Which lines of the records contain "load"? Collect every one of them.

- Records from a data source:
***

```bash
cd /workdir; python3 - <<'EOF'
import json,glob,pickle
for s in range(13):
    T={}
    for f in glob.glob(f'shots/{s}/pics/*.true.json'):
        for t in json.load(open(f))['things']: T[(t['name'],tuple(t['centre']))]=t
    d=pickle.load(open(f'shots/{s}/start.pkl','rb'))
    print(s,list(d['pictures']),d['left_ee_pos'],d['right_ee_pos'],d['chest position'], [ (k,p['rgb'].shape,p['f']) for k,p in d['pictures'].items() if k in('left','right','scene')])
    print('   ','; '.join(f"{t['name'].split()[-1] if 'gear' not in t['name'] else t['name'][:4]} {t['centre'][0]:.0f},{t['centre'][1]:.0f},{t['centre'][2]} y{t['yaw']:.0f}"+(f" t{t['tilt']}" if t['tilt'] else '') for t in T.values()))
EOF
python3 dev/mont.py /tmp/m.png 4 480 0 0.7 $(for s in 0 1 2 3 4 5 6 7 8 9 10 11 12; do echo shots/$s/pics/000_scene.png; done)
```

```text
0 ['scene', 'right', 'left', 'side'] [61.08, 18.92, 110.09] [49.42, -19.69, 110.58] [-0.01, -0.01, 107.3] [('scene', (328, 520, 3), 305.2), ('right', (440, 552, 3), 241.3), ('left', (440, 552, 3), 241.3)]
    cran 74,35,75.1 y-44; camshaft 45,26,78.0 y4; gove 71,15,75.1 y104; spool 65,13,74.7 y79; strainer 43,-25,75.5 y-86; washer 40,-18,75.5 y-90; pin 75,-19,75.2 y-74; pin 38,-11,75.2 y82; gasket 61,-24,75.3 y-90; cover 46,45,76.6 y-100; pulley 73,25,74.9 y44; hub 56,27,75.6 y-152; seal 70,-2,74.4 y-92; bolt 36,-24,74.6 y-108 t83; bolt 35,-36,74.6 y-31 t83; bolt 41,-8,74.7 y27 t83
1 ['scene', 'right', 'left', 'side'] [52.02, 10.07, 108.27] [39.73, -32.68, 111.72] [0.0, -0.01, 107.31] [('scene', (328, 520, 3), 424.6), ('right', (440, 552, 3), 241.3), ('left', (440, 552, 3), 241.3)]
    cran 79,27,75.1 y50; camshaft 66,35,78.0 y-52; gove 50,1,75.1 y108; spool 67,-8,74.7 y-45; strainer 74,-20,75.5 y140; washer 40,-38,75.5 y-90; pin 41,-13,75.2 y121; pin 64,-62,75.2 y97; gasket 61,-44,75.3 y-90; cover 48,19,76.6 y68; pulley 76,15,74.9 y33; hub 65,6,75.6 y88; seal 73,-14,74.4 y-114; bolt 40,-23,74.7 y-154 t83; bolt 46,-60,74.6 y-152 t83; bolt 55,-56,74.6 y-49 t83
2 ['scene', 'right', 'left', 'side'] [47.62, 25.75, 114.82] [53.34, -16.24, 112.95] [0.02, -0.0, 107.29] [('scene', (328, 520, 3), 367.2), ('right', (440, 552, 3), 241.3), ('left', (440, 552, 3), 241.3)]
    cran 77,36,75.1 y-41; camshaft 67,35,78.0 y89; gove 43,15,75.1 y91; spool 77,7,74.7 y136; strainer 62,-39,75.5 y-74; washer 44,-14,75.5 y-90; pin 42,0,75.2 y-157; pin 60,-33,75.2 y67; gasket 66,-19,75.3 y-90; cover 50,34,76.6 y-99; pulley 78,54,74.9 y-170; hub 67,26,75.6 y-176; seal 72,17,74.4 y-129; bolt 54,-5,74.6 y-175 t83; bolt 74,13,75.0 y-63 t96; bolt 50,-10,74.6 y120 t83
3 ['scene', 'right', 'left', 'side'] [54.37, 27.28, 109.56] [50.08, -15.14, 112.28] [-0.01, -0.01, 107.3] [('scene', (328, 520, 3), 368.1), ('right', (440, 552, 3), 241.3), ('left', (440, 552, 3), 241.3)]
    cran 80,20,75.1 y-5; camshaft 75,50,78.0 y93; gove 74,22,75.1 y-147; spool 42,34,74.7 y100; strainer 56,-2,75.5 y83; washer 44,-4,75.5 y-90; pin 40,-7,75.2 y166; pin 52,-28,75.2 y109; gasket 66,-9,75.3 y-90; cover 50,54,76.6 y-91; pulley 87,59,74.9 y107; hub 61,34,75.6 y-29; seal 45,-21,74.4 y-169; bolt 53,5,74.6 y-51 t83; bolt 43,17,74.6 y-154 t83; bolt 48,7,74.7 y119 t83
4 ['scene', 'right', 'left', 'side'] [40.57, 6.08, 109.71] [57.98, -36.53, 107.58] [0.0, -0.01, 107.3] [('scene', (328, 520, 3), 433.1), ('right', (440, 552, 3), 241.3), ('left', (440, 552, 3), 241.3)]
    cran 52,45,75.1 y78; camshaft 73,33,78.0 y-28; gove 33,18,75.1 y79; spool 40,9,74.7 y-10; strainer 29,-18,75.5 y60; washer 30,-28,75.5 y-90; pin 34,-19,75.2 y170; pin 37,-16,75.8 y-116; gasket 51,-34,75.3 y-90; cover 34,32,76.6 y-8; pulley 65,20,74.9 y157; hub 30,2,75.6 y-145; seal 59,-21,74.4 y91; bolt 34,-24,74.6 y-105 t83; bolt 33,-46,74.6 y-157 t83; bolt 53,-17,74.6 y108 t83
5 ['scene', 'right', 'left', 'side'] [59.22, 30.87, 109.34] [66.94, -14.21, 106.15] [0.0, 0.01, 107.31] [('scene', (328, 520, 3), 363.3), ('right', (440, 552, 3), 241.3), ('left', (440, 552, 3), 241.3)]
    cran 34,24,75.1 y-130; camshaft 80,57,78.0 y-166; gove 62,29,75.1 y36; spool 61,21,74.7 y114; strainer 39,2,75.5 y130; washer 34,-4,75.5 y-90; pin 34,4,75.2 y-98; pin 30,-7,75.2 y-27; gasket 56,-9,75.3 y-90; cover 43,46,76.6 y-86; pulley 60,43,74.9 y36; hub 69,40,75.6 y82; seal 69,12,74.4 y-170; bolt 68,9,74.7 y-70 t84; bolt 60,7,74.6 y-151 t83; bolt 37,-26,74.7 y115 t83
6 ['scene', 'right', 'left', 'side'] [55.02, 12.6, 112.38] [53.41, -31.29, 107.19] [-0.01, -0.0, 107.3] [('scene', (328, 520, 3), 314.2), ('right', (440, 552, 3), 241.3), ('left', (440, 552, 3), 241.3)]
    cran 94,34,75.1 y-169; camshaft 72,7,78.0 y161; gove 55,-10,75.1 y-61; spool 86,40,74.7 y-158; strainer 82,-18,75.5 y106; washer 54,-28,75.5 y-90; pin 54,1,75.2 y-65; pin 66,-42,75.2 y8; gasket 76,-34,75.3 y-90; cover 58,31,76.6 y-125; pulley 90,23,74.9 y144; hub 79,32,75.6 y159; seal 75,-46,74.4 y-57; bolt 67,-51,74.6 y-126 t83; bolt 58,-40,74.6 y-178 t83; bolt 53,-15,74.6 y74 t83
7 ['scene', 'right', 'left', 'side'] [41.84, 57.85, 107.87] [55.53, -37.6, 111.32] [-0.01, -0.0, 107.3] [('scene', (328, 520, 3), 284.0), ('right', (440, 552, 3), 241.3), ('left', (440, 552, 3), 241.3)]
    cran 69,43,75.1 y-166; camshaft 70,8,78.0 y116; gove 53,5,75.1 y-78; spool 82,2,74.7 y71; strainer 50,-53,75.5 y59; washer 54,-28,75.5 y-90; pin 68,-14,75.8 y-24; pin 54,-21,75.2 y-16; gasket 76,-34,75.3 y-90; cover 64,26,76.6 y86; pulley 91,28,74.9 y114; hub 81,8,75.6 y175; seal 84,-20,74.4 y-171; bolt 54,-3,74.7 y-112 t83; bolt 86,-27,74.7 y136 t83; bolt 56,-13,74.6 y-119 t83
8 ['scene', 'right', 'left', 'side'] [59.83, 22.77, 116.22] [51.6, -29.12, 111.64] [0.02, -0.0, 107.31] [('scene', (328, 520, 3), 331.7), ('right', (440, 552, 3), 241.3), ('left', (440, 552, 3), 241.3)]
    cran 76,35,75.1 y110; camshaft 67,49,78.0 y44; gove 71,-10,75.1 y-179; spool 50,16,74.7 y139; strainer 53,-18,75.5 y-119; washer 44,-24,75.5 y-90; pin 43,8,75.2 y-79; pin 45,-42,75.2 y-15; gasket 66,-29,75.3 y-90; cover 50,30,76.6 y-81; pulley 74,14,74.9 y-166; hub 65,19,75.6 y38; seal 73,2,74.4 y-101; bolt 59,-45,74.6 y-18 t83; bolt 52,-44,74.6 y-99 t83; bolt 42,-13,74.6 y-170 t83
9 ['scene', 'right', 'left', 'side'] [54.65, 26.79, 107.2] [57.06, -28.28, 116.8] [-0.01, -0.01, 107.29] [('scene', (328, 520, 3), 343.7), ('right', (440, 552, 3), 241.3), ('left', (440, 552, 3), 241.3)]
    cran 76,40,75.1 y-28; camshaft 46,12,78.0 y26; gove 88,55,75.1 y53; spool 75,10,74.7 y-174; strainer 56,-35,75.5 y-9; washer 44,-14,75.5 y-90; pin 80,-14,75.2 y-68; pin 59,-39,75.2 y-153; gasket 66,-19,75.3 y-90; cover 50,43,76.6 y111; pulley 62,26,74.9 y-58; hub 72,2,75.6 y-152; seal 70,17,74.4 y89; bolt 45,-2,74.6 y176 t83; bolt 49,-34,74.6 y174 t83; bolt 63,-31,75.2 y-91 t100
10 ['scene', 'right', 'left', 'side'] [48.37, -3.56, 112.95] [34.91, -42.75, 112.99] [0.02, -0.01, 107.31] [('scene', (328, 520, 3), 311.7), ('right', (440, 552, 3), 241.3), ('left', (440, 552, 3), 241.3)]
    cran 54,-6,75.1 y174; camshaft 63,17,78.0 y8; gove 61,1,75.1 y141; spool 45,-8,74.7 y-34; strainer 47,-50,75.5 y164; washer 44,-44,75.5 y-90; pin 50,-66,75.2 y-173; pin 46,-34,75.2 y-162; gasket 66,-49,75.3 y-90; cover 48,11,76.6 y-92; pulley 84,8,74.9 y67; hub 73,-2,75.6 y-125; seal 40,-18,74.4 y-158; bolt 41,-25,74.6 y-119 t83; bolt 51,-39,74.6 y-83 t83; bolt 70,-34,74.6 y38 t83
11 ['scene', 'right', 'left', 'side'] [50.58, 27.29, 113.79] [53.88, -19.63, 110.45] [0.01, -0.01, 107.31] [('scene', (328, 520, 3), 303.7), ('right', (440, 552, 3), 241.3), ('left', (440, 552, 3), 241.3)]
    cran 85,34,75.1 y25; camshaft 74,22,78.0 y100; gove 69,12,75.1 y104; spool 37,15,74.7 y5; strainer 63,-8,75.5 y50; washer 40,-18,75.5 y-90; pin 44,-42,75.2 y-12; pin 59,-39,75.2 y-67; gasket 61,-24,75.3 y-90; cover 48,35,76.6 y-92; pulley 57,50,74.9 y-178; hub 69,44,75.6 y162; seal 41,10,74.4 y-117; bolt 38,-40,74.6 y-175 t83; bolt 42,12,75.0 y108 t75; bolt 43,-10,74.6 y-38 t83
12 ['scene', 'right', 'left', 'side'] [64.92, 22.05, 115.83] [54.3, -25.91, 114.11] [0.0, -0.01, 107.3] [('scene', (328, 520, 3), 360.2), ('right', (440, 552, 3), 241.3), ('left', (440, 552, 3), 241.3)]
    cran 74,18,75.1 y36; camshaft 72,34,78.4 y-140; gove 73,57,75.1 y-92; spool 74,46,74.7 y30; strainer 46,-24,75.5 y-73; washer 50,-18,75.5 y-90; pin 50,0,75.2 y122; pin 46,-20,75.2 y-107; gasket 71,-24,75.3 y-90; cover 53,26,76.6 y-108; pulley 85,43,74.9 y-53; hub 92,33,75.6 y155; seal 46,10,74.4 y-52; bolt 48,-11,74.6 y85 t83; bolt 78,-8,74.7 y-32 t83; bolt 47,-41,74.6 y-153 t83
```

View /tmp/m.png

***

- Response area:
        for t in json.load(open(f))['things']: T[(t['name'],tuple(t['centre']))]=t
    d=pickle.load(open(f'shots/{s}/start.pkl','rb'))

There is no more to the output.